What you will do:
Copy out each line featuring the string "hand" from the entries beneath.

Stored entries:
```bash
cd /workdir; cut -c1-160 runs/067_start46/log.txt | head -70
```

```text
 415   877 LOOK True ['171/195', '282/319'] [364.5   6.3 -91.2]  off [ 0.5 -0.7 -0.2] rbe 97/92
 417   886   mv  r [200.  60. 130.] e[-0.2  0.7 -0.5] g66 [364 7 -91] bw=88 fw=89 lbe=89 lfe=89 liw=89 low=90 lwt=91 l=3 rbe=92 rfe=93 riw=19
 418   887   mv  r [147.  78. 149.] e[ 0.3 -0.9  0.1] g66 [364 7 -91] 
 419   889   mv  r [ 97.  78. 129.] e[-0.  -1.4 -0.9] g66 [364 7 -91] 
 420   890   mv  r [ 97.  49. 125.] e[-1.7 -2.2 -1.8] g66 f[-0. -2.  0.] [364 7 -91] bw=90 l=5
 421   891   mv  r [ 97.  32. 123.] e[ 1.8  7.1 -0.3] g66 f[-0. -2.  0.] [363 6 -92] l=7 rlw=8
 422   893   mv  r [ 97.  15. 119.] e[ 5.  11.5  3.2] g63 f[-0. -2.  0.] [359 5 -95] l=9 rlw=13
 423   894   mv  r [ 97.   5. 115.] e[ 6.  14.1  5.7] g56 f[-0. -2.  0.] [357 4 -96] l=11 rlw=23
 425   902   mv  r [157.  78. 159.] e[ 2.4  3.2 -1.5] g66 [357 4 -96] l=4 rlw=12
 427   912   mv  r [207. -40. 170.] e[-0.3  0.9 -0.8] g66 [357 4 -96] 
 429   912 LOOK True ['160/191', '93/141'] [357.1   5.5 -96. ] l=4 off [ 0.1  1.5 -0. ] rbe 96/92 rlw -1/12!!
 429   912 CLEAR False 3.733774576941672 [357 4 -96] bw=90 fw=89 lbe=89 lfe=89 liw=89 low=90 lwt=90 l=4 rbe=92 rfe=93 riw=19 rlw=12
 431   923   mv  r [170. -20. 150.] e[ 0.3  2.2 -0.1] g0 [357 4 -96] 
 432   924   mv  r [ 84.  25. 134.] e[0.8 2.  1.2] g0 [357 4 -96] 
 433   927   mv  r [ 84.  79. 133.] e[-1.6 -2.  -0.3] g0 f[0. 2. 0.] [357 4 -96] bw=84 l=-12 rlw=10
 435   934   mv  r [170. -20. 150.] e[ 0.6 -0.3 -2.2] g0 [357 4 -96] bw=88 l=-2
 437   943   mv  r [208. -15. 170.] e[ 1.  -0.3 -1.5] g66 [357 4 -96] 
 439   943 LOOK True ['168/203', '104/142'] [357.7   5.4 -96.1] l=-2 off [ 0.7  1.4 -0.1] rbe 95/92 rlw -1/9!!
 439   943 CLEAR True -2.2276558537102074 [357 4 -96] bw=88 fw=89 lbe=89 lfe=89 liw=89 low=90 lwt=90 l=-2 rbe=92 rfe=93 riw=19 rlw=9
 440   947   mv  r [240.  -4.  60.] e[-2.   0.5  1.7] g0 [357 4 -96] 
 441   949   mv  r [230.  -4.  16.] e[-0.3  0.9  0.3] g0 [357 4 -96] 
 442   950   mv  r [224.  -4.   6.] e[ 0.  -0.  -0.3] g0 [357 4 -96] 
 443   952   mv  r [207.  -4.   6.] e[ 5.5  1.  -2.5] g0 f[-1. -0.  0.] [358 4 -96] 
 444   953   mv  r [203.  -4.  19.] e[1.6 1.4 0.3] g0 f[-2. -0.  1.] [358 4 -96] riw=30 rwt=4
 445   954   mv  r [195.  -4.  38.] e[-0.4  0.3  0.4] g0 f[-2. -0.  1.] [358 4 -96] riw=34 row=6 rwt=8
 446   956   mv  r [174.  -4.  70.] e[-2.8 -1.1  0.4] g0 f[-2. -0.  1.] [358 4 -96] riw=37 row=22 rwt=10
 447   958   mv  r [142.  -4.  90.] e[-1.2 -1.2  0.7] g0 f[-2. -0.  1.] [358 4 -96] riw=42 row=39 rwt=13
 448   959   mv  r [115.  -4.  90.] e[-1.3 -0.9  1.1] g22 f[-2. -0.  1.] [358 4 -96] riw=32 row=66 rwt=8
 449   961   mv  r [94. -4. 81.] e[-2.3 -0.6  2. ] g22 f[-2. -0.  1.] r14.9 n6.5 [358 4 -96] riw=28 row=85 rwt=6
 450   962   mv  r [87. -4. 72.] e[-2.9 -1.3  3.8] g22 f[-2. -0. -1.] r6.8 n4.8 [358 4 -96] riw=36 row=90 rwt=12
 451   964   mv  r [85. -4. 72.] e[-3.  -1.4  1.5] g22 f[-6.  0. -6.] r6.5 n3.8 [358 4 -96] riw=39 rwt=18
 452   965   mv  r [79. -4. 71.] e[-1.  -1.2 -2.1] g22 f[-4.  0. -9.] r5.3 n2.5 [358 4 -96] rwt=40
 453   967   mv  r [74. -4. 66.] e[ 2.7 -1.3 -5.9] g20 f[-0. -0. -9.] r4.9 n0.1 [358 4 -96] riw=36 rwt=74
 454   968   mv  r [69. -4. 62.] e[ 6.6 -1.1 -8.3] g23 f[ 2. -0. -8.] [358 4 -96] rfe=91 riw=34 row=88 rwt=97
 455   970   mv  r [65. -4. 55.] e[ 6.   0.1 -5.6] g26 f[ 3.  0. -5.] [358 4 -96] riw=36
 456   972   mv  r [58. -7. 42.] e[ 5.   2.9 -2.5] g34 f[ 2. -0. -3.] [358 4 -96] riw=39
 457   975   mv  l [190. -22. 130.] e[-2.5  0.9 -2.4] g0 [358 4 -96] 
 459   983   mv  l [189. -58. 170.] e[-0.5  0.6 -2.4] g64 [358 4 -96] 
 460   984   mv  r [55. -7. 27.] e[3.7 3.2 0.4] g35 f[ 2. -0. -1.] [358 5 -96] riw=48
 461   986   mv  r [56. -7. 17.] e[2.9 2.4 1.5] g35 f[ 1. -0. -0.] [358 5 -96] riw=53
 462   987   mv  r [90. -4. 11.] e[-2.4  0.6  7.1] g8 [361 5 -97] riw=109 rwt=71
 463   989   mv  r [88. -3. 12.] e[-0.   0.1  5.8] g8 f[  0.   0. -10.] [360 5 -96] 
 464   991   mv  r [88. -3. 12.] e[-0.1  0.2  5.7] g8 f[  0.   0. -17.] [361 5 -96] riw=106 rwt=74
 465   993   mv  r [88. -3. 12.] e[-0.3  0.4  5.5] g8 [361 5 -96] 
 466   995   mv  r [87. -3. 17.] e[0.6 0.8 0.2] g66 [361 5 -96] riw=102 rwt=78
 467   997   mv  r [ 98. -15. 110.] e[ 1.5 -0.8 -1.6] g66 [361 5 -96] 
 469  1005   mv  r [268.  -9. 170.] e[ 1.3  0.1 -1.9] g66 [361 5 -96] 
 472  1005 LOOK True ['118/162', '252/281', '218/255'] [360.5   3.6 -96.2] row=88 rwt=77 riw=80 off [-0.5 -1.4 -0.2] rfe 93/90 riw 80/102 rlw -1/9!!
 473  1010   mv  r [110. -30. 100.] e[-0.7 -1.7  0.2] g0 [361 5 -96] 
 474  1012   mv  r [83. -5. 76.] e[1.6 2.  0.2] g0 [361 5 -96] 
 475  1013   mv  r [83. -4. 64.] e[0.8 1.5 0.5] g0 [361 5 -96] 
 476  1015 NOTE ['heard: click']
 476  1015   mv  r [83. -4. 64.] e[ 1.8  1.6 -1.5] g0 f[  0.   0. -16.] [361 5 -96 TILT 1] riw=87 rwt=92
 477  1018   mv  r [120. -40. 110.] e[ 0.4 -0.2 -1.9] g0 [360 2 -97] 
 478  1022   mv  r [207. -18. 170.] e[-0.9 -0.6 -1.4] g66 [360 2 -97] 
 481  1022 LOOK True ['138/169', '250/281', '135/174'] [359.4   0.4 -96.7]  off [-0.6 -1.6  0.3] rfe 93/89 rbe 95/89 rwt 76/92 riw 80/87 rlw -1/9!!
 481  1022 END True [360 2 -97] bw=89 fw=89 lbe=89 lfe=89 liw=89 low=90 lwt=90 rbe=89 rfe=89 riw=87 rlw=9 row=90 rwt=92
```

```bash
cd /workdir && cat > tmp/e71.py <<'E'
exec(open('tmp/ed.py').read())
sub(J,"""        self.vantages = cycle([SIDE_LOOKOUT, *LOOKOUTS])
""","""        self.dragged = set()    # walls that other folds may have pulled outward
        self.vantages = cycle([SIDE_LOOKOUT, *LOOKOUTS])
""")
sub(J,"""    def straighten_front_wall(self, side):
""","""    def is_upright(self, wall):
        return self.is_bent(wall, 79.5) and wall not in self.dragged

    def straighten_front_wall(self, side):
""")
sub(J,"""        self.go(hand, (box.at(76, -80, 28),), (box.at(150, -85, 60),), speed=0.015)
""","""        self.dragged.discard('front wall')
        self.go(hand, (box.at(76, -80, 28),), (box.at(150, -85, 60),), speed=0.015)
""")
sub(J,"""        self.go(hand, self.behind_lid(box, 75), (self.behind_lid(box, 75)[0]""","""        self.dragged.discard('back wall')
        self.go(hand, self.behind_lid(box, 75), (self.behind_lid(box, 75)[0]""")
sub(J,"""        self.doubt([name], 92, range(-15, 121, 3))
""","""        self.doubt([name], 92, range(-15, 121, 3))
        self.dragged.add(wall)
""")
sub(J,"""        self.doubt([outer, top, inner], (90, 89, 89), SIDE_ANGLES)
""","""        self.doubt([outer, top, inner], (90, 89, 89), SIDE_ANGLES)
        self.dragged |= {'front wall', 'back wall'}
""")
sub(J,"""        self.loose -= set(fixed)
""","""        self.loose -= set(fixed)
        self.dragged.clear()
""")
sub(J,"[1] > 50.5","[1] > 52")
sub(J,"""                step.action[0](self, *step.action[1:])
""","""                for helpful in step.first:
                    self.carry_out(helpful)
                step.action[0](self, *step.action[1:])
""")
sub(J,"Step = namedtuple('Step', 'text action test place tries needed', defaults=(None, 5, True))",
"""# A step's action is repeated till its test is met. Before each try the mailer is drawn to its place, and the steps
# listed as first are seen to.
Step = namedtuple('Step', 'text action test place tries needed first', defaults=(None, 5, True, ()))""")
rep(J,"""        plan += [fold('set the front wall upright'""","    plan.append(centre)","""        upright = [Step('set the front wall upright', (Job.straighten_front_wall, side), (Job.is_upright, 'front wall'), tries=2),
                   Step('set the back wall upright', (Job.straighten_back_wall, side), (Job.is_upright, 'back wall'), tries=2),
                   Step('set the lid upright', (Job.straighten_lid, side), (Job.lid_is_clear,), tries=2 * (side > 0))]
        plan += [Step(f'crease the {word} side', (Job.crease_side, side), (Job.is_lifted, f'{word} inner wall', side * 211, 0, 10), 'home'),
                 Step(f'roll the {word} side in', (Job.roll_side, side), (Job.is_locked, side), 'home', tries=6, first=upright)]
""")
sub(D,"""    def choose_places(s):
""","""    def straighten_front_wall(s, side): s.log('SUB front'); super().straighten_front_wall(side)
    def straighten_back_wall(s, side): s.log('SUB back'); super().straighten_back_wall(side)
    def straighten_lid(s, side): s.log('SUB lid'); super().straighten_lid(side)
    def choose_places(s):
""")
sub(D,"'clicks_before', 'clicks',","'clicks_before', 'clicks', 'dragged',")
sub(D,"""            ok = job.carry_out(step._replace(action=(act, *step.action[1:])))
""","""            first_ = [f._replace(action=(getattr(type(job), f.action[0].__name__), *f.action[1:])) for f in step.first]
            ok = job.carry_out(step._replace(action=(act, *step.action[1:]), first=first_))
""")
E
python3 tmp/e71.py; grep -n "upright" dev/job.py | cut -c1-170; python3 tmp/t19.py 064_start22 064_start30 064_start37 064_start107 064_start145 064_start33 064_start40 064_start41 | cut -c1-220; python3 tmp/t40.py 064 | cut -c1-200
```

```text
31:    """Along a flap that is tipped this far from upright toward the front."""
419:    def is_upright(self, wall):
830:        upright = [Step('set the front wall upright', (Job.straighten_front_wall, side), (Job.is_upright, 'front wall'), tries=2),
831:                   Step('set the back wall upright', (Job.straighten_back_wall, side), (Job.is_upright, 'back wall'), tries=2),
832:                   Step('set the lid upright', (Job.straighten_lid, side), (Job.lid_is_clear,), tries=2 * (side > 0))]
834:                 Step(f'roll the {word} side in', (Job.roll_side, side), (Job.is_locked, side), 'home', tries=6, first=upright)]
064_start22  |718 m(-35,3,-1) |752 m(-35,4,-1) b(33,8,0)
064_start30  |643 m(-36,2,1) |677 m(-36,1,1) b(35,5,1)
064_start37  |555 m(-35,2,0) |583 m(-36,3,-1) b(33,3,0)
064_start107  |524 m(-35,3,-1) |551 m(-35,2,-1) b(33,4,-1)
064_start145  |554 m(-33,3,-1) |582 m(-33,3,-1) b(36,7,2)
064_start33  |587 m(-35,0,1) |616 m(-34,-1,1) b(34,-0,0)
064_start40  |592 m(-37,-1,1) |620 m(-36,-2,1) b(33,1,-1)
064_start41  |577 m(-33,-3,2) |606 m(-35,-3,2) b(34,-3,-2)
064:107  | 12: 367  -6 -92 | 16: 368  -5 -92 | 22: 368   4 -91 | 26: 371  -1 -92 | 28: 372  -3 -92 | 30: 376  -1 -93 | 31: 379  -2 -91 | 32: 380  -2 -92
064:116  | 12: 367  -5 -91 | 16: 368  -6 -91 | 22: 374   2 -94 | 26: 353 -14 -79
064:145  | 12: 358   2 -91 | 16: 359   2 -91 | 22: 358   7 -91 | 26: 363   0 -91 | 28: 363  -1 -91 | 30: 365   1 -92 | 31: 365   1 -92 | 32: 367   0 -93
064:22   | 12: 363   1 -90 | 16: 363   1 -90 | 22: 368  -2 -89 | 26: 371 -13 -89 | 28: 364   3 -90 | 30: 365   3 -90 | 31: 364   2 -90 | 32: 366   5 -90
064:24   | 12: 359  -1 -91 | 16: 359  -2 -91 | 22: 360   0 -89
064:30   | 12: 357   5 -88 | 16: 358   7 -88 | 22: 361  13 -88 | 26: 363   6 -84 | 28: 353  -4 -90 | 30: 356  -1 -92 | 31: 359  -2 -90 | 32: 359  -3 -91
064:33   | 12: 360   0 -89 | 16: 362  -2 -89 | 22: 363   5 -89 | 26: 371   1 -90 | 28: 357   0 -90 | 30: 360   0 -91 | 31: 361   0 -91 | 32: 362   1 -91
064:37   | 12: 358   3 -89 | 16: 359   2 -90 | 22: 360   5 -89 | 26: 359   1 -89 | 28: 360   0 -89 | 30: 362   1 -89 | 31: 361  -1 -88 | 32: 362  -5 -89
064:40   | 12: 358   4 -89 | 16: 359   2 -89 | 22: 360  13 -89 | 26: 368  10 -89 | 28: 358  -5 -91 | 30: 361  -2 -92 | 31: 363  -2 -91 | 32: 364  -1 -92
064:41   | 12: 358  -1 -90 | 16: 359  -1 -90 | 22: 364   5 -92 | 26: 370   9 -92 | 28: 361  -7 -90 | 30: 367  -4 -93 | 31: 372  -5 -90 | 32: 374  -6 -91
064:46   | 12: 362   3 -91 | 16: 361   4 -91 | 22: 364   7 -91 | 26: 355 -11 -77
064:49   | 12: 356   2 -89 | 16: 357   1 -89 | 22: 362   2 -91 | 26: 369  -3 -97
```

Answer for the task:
sub(J,"""        self.go(hand, (box.at(76, -80, 28),), (box.at(150, -85, 60),), speed=0.015)
        self.go(hand, (box.at(76, -80, 28),), (box.at(150, -85, 60),), speed=0.015)
sub(J,"""        self.go(hand, self.behind_lid(box, 75), (self.behind_lid(box, 75)[0]""","""        self.dragged.discard('back wall')
        self.go(hand, self.behind_lid(box, 75), (self.behind_lid(box, 75)[0]""")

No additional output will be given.